An appraisal presents a pure factual presentation of data and information utilized by an expert to conclude to an opinion of value. In New York State, an appraisal is required to be exchanged and filed pursuant to Court Rule. 22 NYCRR Sec. 202.61. See Miriam Osburn Memorial Home Assoc. v Assessor of Rye, 2004 N.Y. Slip. Op. 50793 (U) (West. Sup. Ct. 2004).
The Appraisal Rule allows the parties to prepare for trial with knowledge of each other’s valuations and the foundations and justifications thereof. Parisi v State, 62 Misc2d 378, 382 (Ct. Cls., 1979). As the Fourth Department stated in Novickis v State of New York, 44 AD2d 508, 512 (4th Dept 1974), “[s]imply expressed, the rule attempts to require full disclosure, to take the game aspect out of the case, to prevent surprises, to permit the court to determine just compensation based solely upon the facts unhindered by gamesmanship.”
Most eminent domain trials involve complicated factual issues involving critical determinations that must be made by a court. Not only are there issues of highest and best use of the land, both before and after a partial taking, but there are critical issues involving comparable sales and valuation.
Case law emphatically holds that an appraisal is not the substitute for an expert’s direct testimony.
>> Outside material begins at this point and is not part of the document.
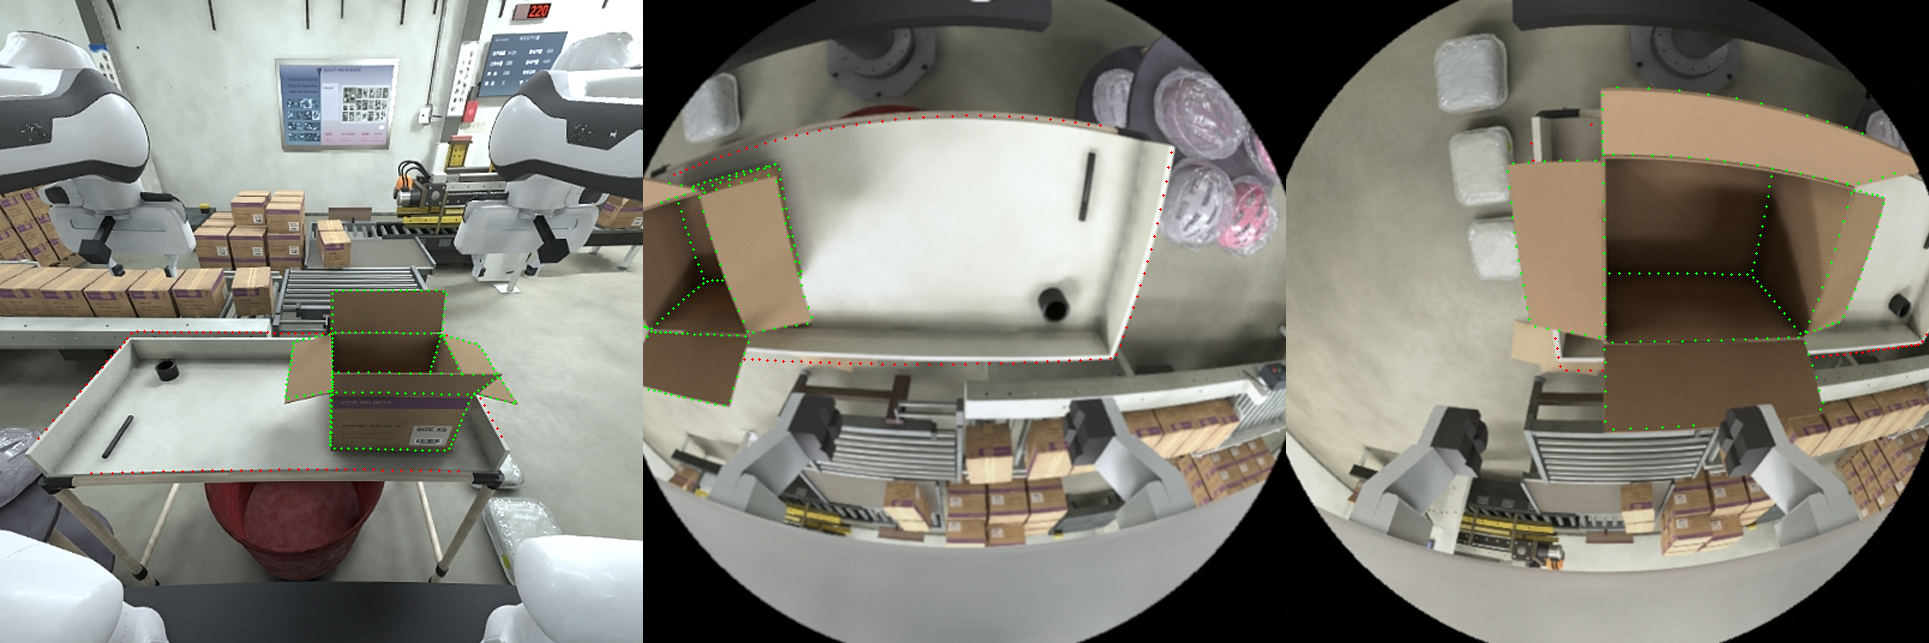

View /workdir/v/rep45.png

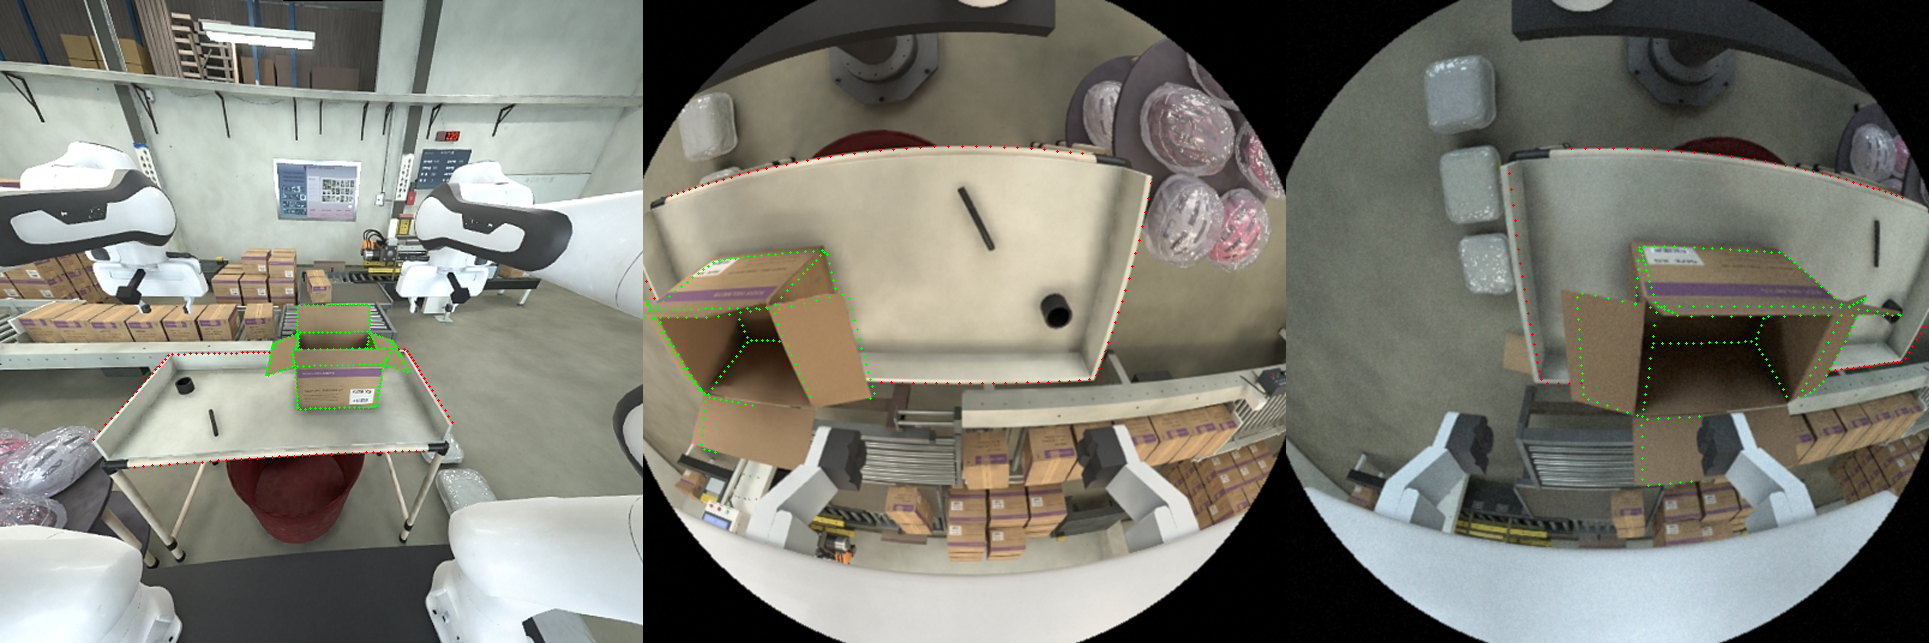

The appraisal report is not in itself evidence; its function is to enable adequate and intelligent preparations of the issues for trial and to limit expert testimony at trial. It is not intended as a substitute for evidence. A trial is required to place the appraisal reports and other evidence before the trier of facts to establish the value of the property taken. Matter of Town of Guilderland, 267 AD2d 837 (3d Dept 1999) citing Homer v State of New York, 36 AD2d 333, 335 affd 30 NY2d 722 (1972).
Utilizing comparable sales is the most common approach to value vacant land. If the property is income producing, the law in New York requires the income approach, or the capitalization of income. 41 Kew Gardens Road Associates v Tyburski, 70 NY2d 325 (1987). Most appraisers will also value income producing property by the market data approach as well.
Comparable sales must relate to the property being valued and in the vicinity similar to the property taken. Latham Holding Co. v State of New York, 16 NY2d 41 (1965). Comparable sales should be similar in size, zoning and use. Dann v State of New York, 40 AD2d 578 (4th Dept 1972). Using a property purchased to preserve as open space precludes its consideration because the highest and best use is not the same as the subject.
Where sales of other parcels are used as criteria in the evaluation of a subject property, such sales need to be adjusted to differences between one another and between each of them and the subject property. Matter of City of New York (Shorefront High School), 25 NY2d 146, 148-149 (1969). A sufficient and adequate explanation as to how the adjustments were made is required. Warren v State of New York, 33 AD2d 819 (3d Dept 1969). Explanations also must be based upon facts and not assumptions. See Richards v State of New York, 32AD2d 591 (3d Dept 1969).
Finally, comparable sales should be fairly recent and in the same area as the subject property. Matter of Welch Foods v Town of Westfield, 222 AD2d 1053 (4th Dept 1995). Comparable sales should not be too remote in location from the subject property. Martin v State of New York, 33 AD2d 599 (3d Dept 1969).
“The degree of comparability presents a question of fact, leaving adjustments on account of differences to be weighted and evaluated by expert witnesses.” Latham Holding Co. v State of New York, 16 NY2d 41, 46. But, courts will not abide by excessive adjustments to a sale since a sale that requires excessive adjustments when compared to the subject is not comparable. While we are discussing adjustments, it must be stated that there must be sufficient and adequate explanation of all necessary adjustments required.
New York has long established that comparable sales may be used to establish the value of the condemned parcel. Lawrence v Greenwood, 300 NY 231 (1949). As was stated by the Court of Appeals in Matter of Board of Water Supply, 277 NY 452, 457 (1938), “[i]n a general way, the market value of real property is the amount which one desiring but not compelled to purchase will pay under ordinary conditions to a seller who desires but is not compelled to sell.” Put another way, “fair market value is the price for which a seller would sell if there was a willing buyer who was under no compulsion to buy and a willing seller under no compulsion to sell.” Keator v State of New York, 23 NY2d 337, 339 (1968).
“Fair market value” means neither panic value, auction value, speculative value, nor a value fixed by depressed or inflated prices. A fair market value is not established by sales where prices offered are so small that only sellers forced to sell will accept them. Matter of Board of Water Supply, Supra, 27 NY 452, 459 (1938).
One thing is for sure, an estate sale is not a fair market sale. New York State Urban Development Corp. v Goldfeld, 50 AD2d 1068 (4th Dept 1975).
Nor is a sale by a trust or any other eleemosynary institution.